Does this piece of 1 cent paper really justify a person is fit to be a trainer?


3)  False Prophets

Now this is the area that hits home the hardest.  The most flagrant offense is when words exit these trainers mouths.  Many clients who I have trained walk in the door with sour taste in their mouth when it comes to training.  The scenario is always the same.  They have been duped into a big money PT contract from a commercial gym and a super trainer, and saw no results.  Ever.  However they are still being billed for unused sessions due to the fact that they signed off on a 1 or 2 year contract.  A woman I was conversing with 6 months ago told me "I have 50 unused sessions.  I left that gym because everything my trainer urged me to do did not work.  Hundreds of crunches, magazine routines, low calorie dieting, and a lot of moves that felt unsafe.  I did NOT get stronger or leaner in 6 months."  Wow.  This is a sad story.  When this happens, the former client then becomes very apprehensive about EVER training again.  Many trainers in my area are definitely false prophets.  They do not look the part, they do not live the life, and they use any gimmick they can to trick people to think that they have all the answers.

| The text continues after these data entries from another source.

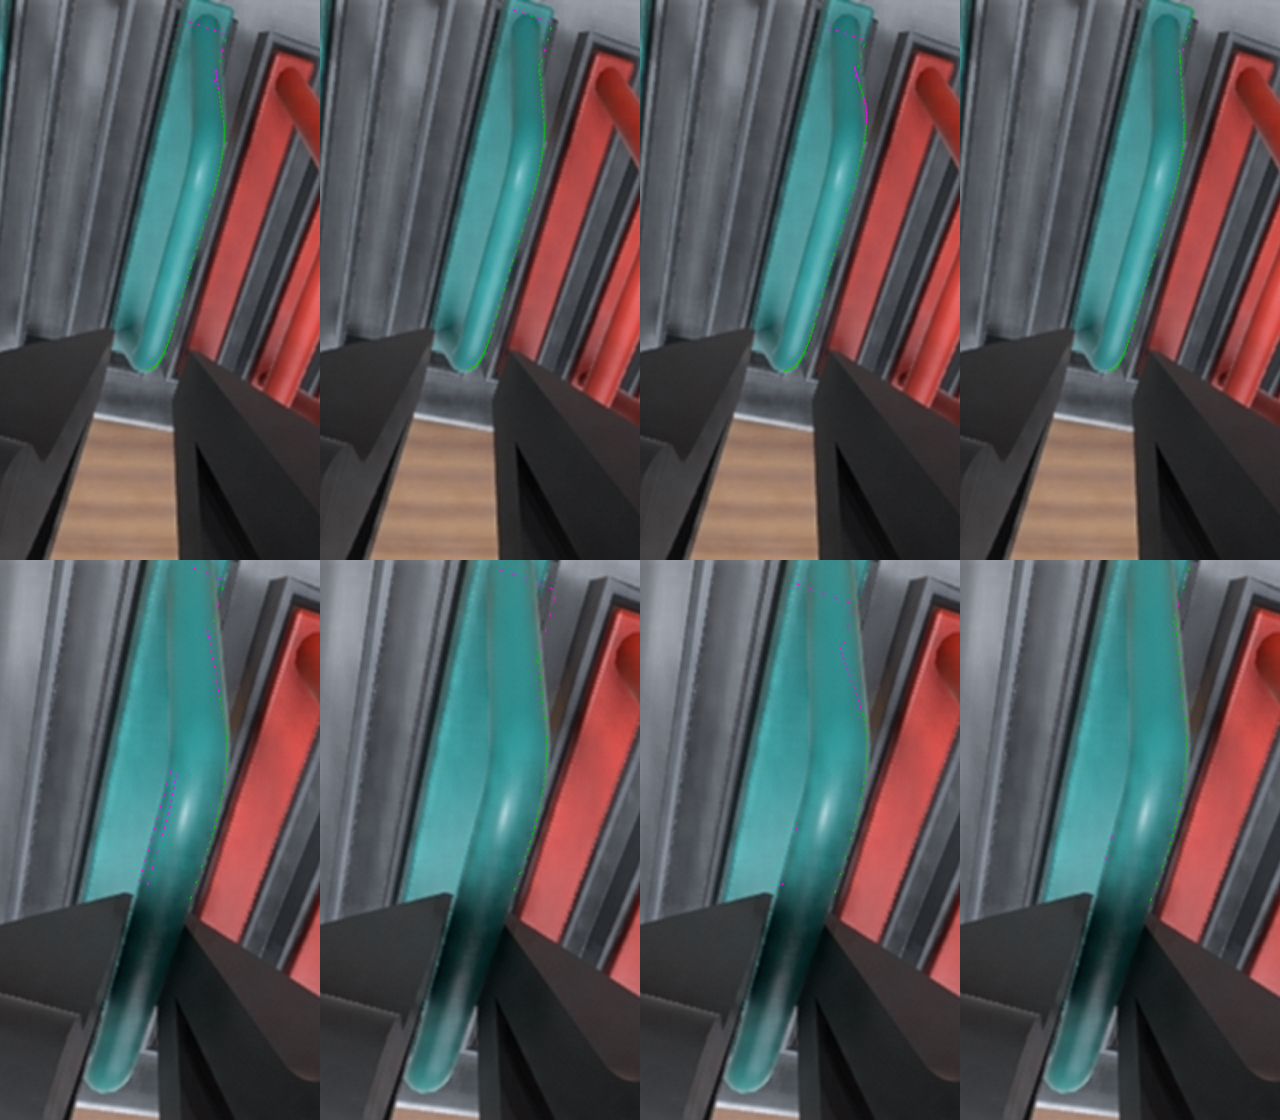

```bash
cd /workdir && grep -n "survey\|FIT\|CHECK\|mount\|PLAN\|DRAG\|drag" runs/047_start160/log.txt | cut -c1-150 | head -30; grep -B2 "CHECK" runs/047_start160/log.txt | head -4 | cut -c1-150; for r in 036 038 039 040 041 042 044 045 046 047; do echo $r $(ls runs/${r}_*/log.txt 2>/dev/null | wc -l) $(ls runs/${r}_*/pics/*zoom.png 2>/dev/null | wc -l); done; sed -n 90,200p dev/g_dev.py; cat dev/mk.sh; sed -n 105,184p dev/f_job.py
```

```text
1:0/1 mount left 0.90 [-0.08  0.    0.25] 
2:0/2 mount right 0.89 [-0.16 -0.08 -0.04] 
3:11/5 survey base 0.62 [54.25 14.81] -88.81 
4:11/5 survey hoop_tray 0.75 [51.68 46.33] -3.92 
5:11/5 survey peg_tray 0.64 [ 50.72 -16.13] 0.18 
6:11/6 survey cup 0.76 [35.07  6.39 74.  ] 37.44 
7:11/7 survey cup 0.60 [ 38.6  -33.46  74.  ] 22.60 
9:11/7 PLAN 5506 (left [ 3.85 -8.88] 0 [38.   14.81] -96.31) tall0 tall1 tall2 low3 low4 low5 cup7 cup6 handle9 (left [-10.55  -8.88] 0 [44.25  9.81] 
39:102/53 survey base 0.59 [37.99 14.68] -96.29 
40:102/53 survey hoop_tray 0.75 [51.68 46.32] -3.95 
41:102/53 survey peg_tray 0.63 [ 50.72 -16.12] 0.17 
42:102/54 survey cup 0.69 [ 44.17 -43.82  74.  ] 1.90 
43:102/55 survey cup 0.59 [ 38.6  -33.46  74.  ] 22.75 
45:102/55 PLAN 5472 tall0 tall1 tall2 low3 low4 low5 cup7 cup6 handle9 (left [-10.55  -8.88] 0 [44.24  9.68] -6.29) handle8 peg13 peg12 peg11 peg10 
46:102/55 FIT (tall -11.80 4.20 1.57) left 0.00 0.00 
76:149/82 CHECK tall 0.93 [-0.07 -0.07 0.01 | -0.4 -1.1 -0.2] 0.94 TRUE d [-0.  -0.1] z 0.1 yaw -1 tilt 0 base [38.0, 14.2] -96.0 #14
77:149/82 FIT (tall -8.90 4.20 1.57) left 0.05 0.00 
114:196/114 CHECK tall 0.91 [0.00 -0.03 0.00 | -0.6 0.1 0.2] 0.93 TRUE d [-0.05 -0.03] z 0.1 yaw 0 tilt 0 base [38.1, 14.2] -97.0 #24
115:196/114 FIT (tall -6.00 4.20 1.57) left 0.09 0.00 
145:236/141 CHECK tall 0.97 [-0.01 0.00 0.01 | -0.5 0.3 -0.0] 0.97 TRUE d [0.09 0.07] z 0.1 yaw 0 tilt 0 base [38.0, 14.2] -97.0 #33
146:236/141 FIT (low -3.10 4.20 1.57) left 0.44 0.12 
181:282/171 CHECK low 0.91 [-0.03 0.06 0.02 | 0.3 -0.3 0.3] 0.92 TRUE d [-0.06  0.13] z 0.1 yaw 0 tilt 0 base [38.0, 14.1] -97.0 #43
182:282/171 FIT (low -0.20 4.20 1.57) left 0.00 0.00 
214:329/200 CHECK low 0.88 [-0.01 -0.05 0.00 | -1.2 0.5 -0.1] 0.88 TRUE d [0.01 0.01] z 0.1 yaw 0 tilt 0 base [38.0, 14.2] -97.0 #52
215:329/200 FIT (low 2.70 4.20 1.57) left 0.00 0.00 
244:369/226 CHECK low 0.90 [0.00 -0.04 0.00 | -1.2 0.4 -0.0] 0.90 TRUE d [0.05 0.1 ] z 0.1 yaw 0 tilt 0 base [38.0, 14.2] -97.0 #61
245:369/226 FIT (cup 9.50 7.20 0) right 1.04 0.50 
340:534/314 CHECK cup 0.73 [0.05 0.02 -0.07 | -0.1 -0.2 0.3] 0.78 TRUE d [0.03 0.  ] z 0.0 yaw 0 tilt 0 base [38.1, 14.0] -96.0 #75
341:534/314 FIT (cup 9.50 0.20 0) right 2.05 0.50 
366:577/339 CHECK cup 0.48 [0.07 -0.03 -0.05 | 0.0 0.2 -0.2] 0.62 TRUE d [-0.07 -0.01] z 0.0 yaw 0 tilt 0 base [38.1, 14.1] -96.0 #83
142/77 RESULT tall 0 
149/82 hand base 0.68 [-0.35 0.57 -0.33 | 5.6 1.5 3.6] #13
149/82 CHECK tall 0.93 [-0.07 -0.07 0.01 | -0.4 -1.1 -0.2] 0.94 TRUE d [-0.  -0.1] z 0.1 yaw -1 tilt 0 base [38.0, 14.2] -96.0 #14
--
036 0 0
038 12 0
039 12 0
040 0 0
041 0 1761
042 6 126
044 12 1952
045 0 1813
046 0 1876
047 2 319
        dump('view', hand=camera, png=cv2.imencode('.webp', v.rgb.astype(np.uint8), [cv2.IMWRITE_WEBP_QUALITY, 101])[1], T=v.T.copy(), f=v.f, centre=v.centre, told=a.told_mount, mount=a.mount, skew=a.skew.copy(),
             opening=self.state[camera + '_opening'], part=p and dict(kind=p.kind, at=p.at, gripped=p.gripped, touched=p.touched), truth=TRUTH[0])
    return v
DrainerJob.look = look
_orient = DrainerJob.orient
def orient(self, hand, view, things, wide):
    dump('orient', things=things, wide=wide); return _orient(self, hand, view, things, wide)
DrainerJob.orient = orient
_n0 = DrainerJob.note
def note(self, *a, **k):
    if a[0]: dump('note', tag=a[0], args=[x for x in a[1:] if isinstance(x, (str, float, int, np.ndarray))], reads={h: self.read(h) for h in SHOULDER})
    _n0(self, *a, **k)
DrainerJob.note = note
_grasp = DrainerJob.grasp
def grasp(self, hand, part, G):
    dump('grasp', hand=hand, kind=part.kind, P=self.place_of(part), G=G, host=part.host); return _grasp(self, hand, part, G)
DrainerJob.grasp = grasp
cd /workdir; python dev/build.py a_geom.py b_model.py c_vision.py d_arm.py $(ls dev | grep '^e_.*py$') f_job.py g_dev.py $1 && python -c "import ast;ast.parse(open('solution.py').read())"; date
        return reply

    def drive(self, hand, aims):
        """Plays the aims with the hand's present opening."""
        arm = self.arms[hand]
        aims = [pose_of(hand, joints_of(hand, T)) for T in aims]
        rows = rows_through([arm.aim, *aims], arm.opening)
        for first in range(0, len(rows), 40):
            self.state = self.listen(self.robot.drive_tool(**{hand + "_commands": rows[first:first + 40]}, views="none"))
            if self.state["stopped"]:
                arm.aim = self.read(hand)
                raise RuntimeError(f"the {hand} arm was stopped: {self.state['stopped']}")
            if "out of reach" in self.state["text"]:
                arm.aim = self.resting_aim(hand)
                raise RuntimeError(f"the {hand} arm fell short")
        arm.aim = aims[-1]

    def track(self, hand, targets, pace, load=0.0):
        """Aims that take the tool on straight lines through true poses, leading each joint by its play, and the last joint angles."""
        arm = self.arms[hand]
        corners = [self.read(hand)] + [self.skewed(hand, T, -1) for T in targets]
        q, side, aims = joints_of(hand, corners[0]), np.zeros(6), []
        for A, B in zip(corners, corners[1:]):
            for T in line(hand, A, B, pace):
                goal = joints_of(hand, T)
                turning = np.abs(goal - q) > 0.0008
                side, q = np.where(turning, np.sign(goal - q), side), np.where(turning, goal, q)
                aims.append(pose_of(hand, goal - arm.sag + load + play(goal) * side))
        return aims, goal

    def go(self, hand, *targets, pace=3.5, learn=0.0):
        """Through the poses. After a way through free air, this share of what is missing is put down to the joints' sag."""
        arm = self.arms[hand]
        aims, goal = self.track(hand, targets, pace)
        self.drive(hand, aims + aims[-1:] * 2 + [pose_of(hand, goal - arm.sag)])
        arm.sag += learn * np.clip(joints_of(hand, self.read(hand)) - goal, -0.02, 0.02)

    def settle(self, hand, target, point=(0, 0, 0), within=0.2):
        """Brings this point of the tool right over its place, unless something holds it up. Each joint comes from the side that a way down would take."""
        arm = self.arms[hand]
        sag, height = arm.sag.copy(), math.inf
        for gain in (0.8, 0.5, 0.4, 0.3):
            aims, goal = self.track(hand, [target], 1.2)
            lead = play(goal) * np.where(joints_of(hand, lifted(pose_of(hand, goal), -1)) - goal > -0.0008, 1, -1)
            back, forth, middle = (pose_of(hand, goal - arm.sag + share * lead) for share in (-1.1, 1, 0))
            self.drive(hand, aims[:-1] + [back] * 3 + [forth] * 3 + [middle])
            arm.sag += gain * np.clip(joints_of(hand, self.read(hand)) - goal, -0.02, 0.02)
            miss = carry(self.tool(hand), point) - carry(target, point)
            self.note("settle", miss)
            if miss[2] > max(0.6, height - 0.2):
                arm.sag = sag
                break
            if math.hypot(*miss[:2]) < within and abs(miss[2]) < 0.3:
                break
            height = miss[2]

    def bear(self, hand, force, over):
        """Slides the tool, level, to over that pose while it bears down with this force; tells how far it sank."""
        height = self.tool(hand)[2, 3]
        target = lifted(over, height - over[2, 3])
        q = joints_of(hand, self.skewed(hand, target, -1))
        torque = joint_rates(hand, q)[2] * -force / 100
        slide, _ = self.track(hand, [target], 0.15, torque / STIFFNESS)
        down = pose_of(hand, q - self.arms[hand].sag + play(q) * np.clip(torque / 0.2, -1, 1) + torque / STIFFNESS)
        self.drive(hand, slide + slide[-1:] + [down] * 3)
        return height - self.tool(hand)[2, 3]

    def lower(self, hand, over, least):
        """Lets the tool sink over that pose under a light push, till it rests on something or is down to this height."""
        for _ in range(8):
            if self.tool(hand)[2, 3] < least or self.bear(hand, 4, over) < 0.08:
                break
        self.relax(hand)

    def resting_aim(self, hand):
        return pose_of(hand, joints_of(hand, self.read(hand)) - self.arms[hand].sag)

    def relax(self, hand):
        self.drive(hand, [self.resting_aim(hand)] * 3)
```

Even if you are a great trainer, you will feel the former client's uncertainty.  As a trainer, selling lies, gimmicks, and bogus programming is despicable.  Being honest about your clients situation is what must occur.  If someone is pretty overweight, and under the impression they can lose 20lbs a month, you have to tell them it is not possible under healthy circumstances.  Lying to make money does not fly.  If someone wants a specific result maybe fat loss or strength, you as a trainer should have the appropriate nutrition and training protocol to acheive the result.  Not just a random mixture of exercises and hoping that it works.  You are not being paid to hope.

Ma'am I do not think he has any answers.

In closing, personal training can be reborn.  The great trainers must continue to raise the standards of what a personal trainer should stand for.  If you are not part of the solution, you are part of the problem.  Fitness is a great industry and it will offer people new life.  Fitness is the fountain of youth!  I have personally trained many people who feel younger, stronger, and have a better outlook on life when they are fit.  And with better regulations to entry and tougher standards on certification, you will automatically weed out most of the garbage in the industry.  When someone appears with their flashy certification and clipboard it means nothing.  When someone appears fit, educated, and hungry to learn then it means the world.  So let us bring PT back from place where it is now which is in the dustbins of oblivion.  Have passion and have pride when training clients.  Do not use gimmicks and lies to make money.  Stay educated and stay current on the industry.  And whatever you do, do not follow the majority because in this case, majority loses.

2 comments:

  1. This is a brilliant bit of wisdom, applicable to MANY fields in life. You need to submit this as a 'letter to the editor' for the fitness mags. People need to know the truth!